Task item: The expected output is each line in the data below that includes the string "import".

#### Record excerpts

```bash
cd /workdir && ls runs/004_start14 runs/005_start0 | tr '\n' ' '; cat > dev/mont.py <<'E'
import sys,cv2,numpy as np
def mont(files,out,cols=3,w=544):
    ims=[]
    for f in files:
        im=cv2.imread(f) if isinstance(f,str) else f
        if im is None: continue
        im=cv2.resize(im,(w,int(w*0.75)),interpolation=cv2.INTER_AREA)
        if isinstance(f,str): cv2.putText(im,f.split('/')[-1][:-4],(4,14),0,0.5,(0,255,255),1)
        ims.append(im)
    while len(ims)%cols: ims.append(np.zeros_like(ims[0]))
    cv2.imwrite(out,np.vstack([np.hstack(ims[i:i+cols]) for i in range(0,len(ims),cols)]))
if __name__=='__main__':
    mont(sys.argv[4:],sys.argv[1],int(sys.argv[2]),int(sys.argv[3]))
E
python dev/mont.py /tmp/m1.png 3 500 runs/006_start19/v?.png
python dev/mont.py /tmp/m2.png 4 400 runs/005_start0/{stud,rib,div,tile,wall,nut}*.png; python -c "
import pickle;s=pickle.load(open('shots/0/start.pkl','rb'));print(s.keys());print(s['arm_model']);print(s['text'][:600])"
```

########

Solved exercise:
import sys,cv2,numpy as np
import pickle;s=pickle.load(open('shots/0/start.pkl','rb'));print(s.keys());print(s['arm_model']);print(s['text'][:600])"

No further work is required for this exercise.